Avec l'aide de Berdyshev, vieil ami de la famille, Anton s'échappe en Finlande, passe par l'Allemagne et finit en Suisse. Il trouve du travail dans un hôpital à Zurich et gagne la confiance d'un chirurgien particulièrement talentueux qui le persuade de suivre une formation d'anesthésiste.
Il tombe amoureux de Victoria, la compagne d'un jeune homme riche gravement malade, Laurence. Mais cette dernière l'éconduit. Il décide alors de rentrer, rongé par un sentiment de culpabilité. Il arrive à Sébastopol, au moment où l'Armée blanche est en retraite en Crimée et il y retrouve ses anciens amis. À leur contact, les convictions d'Anton vacillent et il finit par admettre que la force est parfois nécessaire et que les blancs auraient du mal à tenir tête aux rouges.

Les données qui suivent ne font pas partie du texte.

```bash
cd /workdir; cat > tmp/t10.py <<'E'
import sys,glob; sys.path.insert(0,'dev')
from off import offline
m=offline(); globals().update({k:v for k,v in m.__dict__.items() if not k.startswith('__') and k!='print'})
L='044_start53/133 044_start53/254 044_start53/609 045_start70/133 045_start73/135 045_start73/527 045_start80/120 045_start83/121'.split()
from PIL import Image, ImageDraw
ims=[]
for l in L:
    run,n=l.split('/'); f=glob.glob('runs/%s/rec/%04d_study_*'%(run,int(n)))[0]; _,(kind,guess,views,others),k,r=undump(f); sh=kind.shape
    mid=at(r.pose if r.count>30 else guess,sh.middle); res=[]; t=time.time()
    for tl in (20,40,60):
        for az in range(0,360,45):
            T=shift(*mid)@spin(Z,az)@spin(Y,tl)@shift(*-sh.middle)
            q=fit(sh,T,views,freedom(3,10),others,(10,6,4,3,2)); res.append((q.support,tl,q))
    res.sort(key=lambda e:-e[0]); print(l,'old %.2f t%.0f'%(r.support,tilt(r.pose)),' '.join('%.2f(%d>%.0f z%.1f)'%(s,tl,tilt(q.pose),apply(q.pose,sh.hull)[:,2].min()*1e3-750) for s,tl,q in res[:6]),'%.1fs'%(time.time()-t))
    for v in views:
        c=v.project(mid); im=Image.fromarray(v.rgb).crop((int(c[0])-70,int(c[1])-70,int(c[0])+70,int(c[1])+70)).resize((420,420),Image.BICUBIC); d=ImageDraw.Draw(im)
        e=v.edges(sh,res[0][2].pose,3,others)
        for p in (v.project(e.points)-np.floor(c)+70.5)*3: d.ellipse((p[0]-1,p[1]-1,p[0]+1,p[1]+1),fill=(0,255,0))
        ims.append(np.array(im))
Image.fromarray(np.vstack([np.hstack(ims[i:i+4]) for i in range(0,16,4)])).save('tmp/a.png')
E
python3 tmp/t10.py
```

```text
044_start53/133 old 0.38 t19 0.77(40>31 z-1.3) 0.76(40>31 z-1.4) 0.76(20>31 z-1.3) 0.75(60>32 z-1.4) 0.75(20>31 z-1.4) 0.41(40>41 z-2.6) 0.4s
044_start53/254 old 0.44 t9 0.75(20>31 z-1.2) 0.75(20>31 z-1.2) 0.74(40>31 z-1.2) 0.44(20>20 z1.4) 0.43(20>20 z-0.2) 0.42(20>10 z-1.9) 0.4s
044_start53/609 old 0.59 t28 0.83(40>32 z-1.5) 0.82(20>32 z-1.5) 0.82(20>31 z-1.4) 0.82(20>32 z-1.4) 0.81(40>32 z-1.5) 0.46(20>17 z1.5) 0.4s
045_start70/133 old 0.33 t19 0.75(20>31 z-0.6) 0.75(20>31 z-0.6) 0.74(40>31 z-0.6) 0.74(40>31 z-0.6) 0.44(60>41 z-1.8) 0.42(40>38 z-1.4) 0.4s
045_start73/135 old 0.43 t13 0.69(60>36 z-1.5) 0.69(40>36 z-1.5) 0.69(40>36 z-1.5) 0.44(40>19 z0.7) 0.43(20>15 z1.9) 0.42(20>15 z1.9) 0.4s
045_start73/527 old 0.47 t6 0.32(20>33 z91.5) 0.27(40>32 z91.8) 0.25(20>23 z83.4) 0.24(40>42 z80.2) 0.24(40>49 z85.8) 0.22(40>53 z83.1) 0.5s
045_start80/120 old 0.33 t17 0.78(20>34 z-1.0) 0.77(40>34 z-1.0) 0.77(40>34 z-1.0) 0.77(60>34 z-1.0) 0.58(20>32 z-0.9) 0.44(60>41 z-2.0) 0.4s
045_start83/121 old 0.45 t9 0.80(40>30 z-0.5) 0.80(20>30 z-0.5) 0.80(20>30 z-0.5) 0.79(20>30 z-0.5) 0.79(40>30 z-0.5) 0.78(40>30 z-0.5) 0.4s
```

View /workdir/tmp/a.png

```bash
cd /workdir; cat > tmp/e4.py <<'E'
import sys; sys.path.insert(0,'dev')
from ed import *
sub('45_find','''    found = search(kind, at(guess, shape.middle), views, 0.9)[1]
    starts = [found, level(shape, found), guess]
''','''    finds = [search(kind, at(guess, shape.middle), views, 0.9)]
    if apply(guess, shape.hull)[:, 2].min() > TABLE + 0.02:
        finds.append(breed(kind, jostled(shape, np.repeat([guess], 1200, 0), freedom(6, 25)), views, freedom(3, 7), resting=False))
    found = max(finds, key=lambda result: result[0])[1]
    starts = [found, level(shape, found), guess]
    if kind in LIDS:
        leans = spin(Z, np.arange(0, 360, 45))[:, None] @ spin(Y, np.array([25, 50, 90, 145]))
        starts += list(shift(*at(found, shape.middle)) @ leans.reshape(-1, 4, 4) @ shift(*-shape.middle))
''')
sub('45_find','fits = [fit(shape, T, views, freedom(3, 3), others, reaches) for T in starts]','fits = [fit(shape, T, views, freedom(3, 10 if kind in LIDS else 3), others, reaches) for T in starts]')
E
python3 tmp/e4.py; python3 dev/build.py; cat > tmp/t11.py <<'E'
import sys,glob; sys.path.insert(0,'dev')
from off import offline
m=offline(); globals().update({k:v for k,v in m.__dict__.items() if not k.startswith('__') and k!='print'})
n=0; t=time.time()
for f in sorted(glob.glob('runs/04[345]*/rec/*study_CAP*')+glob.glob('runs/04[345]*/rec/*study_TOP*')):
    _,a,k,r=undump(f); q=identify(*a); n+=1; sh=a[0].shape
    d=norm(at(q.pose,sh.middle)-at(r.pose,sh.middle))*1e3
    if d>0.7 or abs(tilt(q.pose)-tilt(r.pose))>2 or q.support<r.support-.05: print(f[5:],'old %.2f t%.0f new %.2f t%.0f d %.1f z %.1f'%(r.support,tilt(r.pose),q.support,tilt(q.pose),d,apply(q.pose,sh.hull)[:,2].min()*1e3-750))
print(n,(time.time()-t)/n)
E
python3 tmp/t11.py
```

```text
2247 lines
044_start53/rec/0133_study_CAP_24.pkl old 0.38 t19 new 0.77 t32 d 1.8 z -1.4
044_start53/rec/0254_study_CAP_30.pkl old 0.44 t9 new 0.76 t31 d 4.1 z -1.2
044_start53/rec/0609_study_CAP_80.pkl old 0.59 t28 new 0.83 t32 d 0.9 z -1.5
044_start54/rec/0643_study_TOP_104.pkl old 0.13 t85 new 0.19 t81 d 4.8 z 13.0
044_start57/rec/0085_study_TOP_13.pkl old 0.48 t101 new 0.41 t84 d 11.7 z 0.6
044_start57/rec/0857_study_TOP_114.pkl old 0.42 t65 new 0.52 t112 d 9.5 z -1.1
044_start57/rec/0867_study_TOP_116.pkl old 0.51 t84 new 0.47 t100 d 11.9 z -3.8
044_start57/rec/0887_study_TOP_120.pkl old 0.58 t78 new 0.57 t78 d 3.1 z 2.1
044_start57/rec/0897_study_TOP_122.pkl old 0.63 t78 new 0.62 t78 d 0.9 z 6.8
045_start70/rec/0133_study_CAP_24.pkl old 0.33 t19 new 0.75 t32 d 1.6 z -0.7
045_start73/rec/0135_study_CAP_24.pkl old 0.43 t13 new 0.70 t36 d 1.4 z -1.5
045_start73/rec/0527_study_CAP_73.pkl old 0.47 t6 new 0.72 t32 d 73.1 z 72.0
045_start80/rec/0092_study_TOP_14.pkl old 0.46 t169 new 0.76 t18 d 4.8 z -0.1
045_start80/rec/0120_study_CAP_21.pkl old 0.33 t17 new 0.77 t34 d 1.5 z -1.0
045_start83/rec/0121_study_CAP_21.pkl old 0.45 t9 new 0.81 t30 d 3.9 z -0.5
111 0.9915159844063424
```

Prisonnier des Polonais, il aidera un Cosaque rouge, grâce aux connaissances médicales acquises à Zurich. « C'est le moment le plus important dans ma vie », pense Anton. La scène, très émouvante, n'est pas sans rappeler Platon Karataev et Pierre Bezoukhov dans Guerre et Paix, de Tolstoï.
Peu de temps après, il assiste impuissant à un pogrome.
Le roman s'achève sur une note de désespoir : Anton envisage une vie solitaire afin de se consacrer à rendre compte de ces événements tragiques.
La construction du roman est particulièrement intéressante. Chaque partie « romanesque » (le roman d'Anton) est suivie d'une sorte de didascalie comprenant le point de vue de l'aristonome, sorte de pensée de l'« homme parfait » ; et le lecteur peut aisément faire lien avec Anton, le personnage central. C'est le moment où auteur et personnage ne font plus qu'un.
Original, inattendu, risqué, le syncrétisme littéraire porté par l'auteur mérite à nos yeux de connaître un prolongement en version française.